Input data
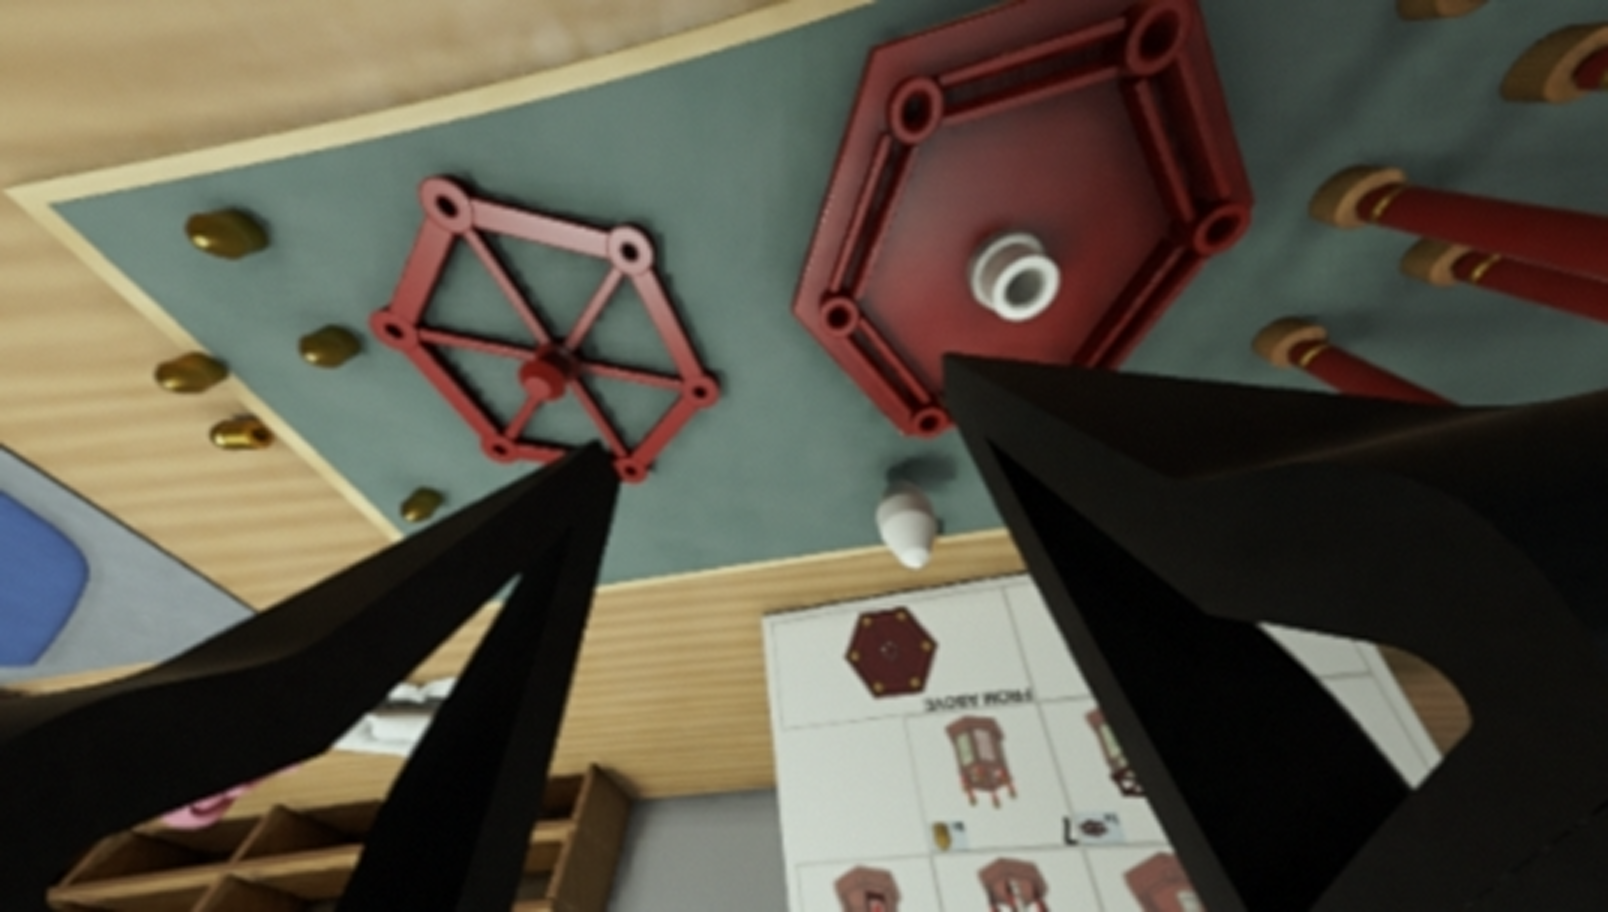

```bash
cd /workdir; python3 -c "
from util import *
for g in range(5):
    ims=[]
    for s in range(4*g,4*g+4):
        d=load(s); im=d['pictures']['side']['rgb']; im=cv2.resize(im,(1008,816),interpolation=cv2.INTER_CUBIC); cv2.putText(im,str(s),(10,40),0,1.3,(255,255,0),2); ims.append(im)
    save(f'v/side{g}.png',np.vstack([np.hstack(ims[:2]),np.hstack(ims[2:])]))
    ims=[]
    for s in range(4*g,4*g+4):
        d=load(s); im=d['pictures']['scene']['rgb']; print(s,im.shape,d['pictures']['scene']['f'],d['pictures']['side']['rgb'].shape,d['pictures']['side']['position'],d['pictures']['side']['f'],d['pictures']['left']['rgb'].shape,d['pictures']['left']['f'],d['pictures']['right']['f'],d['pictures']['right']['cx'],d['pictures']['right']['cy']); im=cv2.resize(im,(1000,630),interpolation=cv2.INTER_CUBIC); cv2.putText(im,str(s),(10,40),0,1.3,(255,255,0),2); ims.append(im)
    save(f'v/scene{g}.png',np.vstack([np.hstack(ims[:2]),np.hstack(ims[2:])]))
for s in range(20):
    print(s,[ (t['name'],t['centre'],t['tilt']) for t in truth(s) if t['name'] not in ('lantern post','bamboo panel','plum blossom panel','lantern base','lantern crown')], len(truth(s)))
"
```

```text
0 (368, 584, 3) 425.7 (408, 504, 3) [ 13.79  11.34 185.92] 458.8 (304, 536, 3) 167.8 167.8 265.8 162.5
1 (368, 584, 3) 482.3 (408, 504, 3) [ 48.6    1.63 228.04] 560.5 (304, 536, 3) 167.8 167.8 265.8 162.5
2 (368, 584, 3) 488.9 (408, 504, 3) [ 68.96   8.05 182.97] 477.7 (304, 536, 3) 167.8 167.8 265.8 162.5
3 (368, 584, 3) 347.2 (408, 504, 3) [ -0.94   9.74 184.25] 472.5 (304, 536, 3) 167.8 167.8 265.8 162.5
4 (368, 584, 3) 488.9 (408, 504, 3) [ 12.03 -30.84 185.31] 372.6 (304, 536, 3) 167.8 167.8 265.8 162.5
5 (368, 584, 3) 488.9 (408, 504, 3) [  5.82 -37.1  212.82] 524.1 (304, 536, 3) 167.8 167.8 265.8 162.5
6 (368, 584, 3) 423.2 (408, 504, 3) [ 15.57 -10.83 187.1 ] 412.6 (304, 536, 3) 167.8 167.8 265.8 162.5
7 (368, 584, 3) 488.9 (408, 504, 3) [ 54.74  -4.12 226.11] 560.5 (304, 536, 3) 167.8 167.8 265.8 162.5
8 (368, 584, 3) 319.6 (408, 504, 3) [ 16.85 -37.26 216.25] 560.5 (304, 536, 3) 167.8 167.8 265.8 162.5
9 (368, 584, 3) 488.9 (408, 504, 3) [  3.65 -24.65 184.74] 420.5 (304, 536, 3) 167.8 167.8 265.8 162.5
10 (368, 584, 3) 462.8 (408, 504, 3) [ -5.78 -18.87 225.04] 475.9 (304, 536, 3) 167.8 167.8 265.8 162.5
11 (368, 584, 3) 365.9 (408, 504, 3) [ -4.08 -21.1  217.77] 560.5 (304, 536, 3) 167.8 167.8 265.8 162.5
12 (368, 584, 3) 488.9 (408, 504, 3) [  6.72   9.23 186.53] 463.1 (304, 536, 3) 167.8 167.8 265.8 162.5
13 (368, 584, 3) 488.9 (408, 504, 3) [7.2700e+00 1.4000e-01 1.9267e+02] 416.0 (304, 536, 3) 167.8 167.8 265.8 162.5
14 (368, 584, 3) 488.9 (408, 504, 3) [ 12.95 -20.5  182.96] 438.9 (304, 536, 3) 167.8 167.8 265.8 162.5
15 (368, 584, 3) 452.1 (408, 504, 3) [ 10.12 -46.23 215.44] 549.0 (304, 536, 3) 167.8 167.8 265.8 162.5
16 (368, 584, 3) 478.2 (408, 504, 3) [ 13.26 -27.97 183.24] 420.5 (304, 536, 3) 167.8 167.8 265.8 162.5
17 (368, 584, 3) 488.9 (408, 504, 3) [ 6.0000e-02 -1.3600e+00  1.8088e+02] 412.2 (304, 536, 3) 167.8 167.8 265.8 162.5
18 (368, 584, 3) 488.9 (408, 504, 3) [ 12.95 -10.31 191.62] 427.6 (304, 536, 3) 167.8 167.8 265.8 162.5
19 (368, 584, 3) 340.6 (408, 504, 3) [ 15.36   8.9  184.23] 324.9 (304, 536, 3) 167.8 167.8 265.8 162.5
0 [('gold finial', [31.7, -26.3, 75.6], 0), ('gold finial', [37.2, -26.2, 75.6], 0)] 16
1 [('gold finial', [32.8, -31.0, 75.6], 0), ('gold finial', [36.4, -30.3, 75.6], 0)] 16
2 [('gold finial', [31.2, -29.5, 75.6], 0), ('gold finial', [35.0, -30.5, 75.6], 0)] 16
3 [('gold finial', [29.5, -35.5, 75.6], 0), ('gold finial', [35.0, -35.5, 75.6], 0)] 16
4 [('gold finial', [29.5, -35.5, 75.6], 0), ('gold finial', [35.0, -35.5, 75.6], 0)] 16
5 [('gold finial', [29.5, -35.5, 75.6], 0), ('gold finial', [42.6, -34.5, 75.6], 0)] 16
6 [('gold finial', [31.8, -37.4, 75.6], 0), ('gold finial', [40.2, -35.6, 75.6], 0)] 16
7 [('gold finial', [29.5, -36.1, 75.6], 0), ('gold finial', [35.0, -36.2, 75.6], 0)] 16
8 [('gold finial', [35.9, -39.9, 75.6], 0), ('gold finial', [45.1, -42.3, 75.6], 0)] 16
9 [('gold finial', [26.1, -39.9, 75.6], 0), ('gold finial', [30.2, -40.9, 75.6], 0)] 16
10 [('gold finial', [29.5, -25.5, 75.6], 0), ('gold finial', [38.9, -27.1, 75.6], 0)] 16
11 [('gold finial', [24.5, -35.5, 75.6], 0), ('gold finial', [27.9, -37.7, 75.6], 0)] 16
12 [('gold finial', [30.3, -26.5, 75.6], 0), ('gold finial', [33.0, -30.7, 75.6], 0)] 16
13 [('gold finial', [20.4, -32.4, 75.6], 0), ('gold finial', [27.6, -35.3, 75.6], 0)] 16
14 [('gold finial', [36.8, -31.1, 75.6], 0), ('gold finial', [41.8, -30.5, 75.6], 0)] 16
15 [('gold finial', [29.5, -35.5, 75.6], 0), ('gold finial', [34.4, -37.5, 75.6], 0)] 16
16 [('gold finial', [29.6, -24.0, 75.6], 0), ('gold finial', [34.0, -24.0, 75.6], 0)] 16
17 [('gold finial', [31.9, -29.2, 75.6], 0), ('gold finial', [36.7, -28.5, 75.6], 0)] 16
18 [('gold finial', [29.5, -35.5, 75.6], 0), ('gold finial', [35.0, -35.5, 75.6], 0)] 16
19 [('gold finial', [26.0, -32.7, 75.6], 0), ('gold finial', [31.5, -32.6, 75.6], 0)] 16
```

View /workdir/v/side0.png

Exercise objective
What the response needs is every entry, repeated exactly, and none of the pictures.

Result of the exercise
```bash
cd /workdir; python3 -c "
from util import *
for g in range(5):
    ims=[]
    for s in range(4*g,4*g+4):
        d=load(s); im=d['pictures']['side']['rgb']; im=cv2.resize(im,(1008,816),interpolation=cv2.INTER_CUBIC); cv2.putText(im,str(s),(10,40),0,1.3,(255,255,0),2); ims.append(im)
    save(f'v/side{g}.png',np.vstack([np.hstack(ims[:2]),np.hstack(ims[2:])]))
    ims=[]
    for s in range(4*g,4*g+4):
        d=load(s); im=d['pictures']['scene']['rgb']; print(s,im.shape,d['pictures']['scene']['f'],d['pictures']['side']['rgb'].shape,d['pictures']['side']['position'],d['pictures']['side']['f'],d['pictures']['left']['rgb'].shape,d['pictures']['left']['f'],d['pictures']['right']['f'],d['pictures']['right']['cx'],d['pictures']['right']['cy']); im=cv2.resize(im,(1000,630),interpolation=cv2.INTER_CUBIC); cv2.putText(im,str(s),(10,40),0,1.3,(255,255,0),2); ims.append(im)
    save(f'v/scene{g}.png',np.vstack([np.hstack(ims[:2]),np.hstack(ims[2:])]))
for s in range(20):
    print(s,[ (t['name'],t['centre'],t['tilt']) for t in truth(s) if t['name'] not in ('lantern post','bamboo panel','plum blossom panel','lantern base','lantern crown')], len(truth(s)))
"
```

```text
0 (368, 584, 3) 425.7 (408, 504, 3) [ 13.79  11.34 185.92] 458.8 (304, 536, 3) 167.8 167.8 265.8 162.5
1 (368, 584, 3) 482.3 (408, 504, 3) [ 48.6    1.63 228.04] 560.5 (304, 536, 3) 167.8 167.8 265.8 162.5
2 (368, 584, 3) 488.9 (408, 504, 3) [ 68.96   8.05 182.97] 477.7 (304, 536, 3) 167.8 167.8 265.8 162.5
3 (368, 584, 3) 347.2 (408, 504, 3) [ -0.94   9.74 184.25] 472.5 (304, 536, 3) 167.8 167.8 265.8 162.5
4 (368, 584, 3) 488.9 (408, 504, 3) [ 12.03 -30.84 185.31] 372.6 (304, 536, 3) 167.8 167.8 265.8 162.5
5 (368, 584, 3) 488.9 (408, 504, 3) [  5.82 -37.1  212.82] 524.1 (304, 536, 3) 167.8 167.8 265.8 162.5
6 (368, 584, 3) 423.2 (408, 504, 3) [ 15.57 -10.83 187.1 ] 412.6 (304, 536, 3) 167.8 167.8 265.8 162.5
7 (368, 584, 3) 488.9 (408, 504, 3) [ 54.74  -4.12 226.11] 560.5 (304, 536, 3) 167.8 167.8 265.8 162.5
8 (368, 584, 3) 319.6 (408, 504, 3) [ 16.85 -37.26 216.25] 560.5 (304, 536, 3) 167.8 167.8 265.8 162.5
9 (368, 584, 3) 488.9 (408, 504, 3) [  3.65 -24.65 184.74] 420.5 (304, 536, 3) 167.8 167.8 265.8 162.5
10 (368, 584, 3) 462.8 (408, 504, 3) [ -5.78 -18.87 225.04] 475.9 (304, 536, 3) 167.8 167.8 265.8 162.5
11 (368, 584, 3) 365.9 (408, 504, 3) [ -4.08 -21.1  217.77] 560.5 (304, 536, 3) 167.8 167.8 265.8 162.5
12 (368, 584, 3) 488.9 (408, 504, 3) [  6.72   9.23 186.53] 463.1 (304, 536, 3) 167.8 167.8 265.8 162.5
13 (368, 584, 3) 488.9 (408, 504, 3) [7.2700e+00 1.4000e-01 1.9267e+02] 416.0 (304, 536, 3) 167.8 167.8 265.8 162.5
14 (368, 584, 3) 488.9 (408, 504, 3) [ 12.95 -20.5  182.96] 438.9 (304, 536, 3) 167.8 167.8 265.8 162.5
15 (368, 584, 3) 452.1 (408, 504, 3) [ 10.12 -46.23 215.44] 549.0 (304, 536, 3) 167.8 167.8 265.8 162.5
16 (368, 584, 3) 478.2 (408, 504, 3) [ 13.26 -27.97 183.24] 420.5 (304, 536, 3) 167.8 167.8 265.8 162.5
17 (368, 584, 3) 488.9 (408, 504, 3) [ 6.0000e-02 -1.3600e+00  1.8088e+02] 412.2 (304, 536, 3) 167.8 167.8 265.8 162.5
18 (368, 584, 3) 488.9 (408, 504, 3) [ 12.95 -10.31 191.62] 427.6 (304, 536, 3) 167.8 167.8 265.8 162.5
19 (368, 584, 3) 340.6 (408, 504, 3) [ 15.36   8.9  184.23] 324.9 (304, 536, 3) 167.8 167.8 265.8 162.5
0 [('gold finial', [31.7, -26.3, 75.6], 0), ('gold finial', [37.2, -26.2, 75.6], 0)] 16
1 [('gold finial', [32.8, -31.0, 75.6], 0), ('gold finial', [36.4, -30.3, 75.6], 0)] 16
2 [('gold finial', [31.2, -29.5, 75.6], 0), ('gold finial', [35.0, -30.5, 75.6], 0)] 16
3 [('gold finial', [29.5, -35.5, 75.6], 0), ('gold finial', [35.0, -35.5, 75.6], 0)] 16
4 [('gold finial', [29.5, -35.5, 75.6], 0), ('gold finial', [35.0, -35.5, 75.6], 0)] 16
5 [('gold finial', [29.5, -35.5, 75.6], 0), ('gold finial', [42.6, -34.5, 75.6], 0)] 16
6 [('gold finial', [31.8, -37.4, 75.6], 0), ('gold finial', [40.2, -35.6, 75.6], 0)] 16
7 [('gold finial', [29.5, -36.1, 75.6], 0), ('gold finial', [35.0, -36.2, 75.6], 0)] 16
8 [('gold finial', [35.9, -39.9, 75.6], 0), ('gold finial', [45.1, -42.3, 75.6], 0)] 16
9 [('gold finial', [26.1, -39.9, 75.6], 0), ('gold finial', [30.2, -40.9, 75.6], 0)] 16
10 [('gold finial', [29.5, -25.5, 75.6], 0), ('gold finial', [38.9, -27.1, 75.6], 0)] 16
11 [('gold finial', [24.5, -35.5, 75.6], 0), ('gold finial', [27.9, -37.7, 75.6], 0)] 16
12 [('gold finial', [30.3, -26.5, 75.6], 0), ('gold finial', [33.0, -30.7, 75.6], 0)] 16
13 [('gold finial', [20.4, -32.4, 75.6], 0), ('gold finial', [27.6, -35.3, 75.6], 0)] 16
14 [('gold finial', [36.8, -31.1, 75.6], 0), ('gold finial', [41.8, -30.5, 75.6], 0)] 16
15 [('gold finial', [29.5, -35.5, 75.6], 0), ('gold finial', [34.4, -37.5, 75.6], 0)] 16
16 [('gold finial', [29.6, -24.0, 75.6], 0), ('gold finial', [34.0, -24.0, 75.6], 0)] 16
17 [('gold finial', [31.9, -29.2, 75.6], 0), ('gold finial', [36.7, -28.5, 75.6], 0)] 16
18 [('gold finial', [29.5, -35.5, 75.6], 0), ('gold finial', [35.0, -35.5, 75.6], 0)] 16
19 [('gold finial', [26.0, -32.7, 75.6], 0), ('gold finial', [31.5, -32.6, 75.6], 0)] 16
```

View /workdir/v/side0.png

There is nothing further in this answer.